In this video, Jessica goes into explaining her point of view on self-care. That it doesn’t always have to cost money, and that it’s up to the individual. For example, if you haven’t been eating healthy, self-care might look like cooking a nutritious dinner for yourself and sitting down to eat it. If you’re dehydrated, it might be drinking more water. If you’re feeling stressed and anxious, self-care might be taking an hour to yourself to sit and meditate, or watch your favorite sitcom.

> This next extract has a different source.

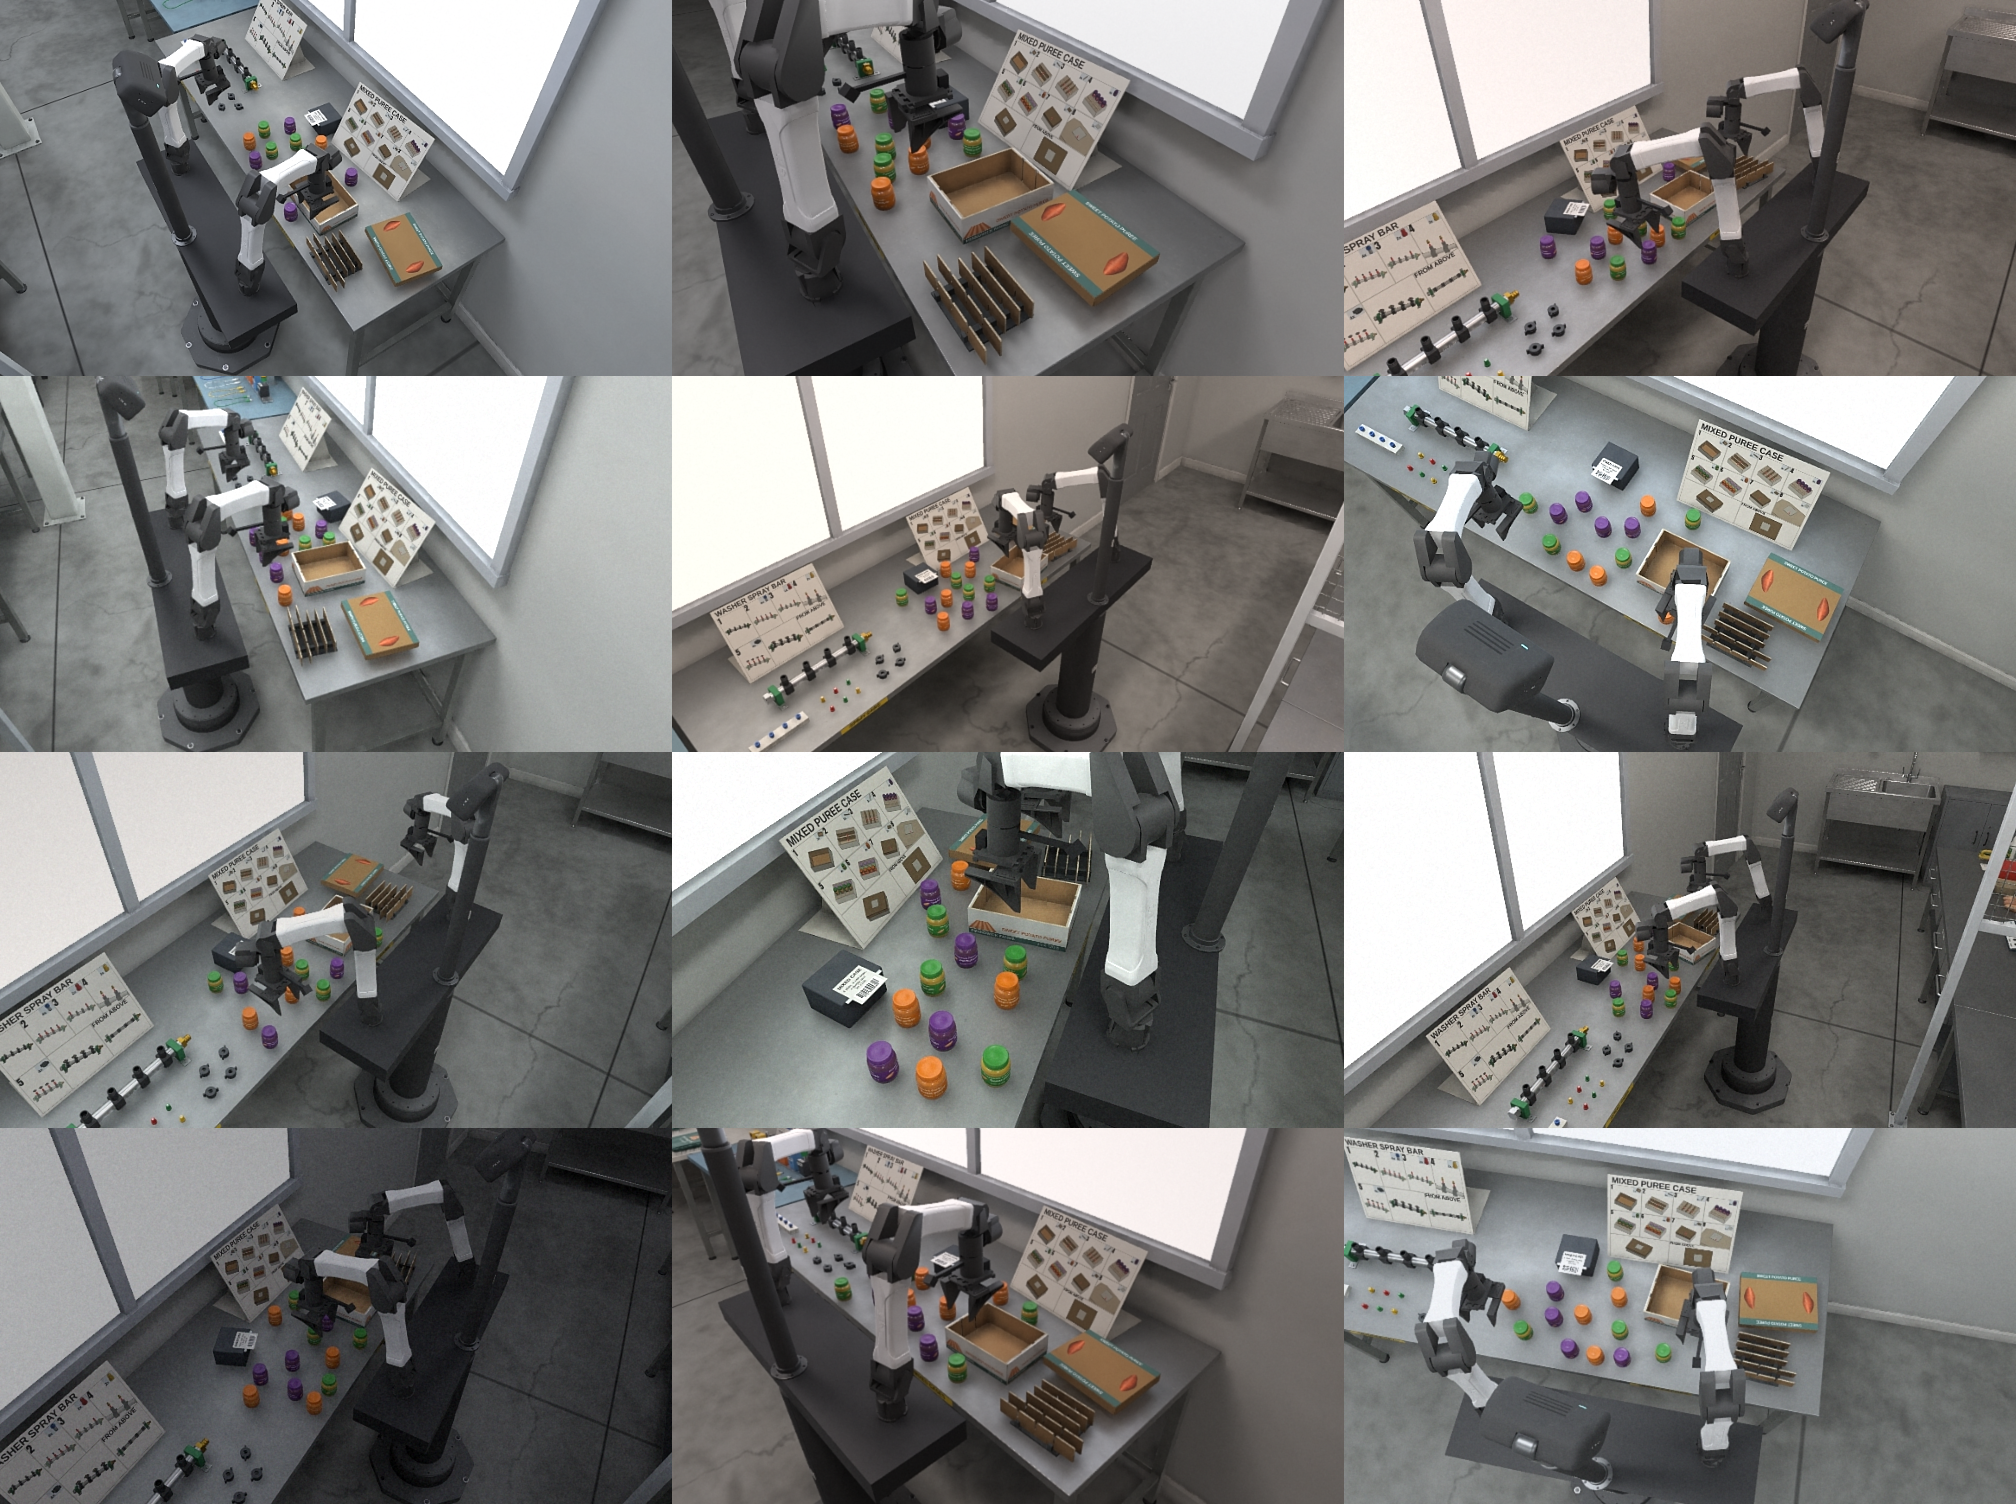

Whatever you need to boost your mood and your quality of life. She says that self-care might be going to therapy and working out your trauma, which isn’t always easy, but it might be what you need to improve your quality of life. With ADHD, it can be difficult to prioritize and schedule things like self-care, but with enough support and by listening to what you need, it can improve your daily life immensely.
Watch the video here.
Meal Planning With ADHD
In this video, Jessica explains that people with ADHD trying to eat well can be very different from those who are neurotypical. In order to make sure you are taking care and nourishing yourself, it’s important to prioritize eating regularly. While this may seem obvious to a neurotypical brain, to someone with ADHD, hyperfocusing can cause them to forget to do things like eat three meals a day.
Meal planning is a great way to combat this issue. Oftentimes, the thought of gathering ingredients and cooking a meal from scratch can be overwhelming. In the video, she creates a dozen recipes that take only a few ingredients to make, and are “executive function friendly.” They range from snacks to breakfast to dinner recipes, and are extremely easy to make. If you find yourself struggling to get your three meals a day, this video is for you.
Watch the video here.
Living with ADHD can be frustrating, and can feel quite lonely at times. However, the help and support is out there. There are people who experience the same struggles each day, and with a little support and the help of YouTube, your life may just get a little easier.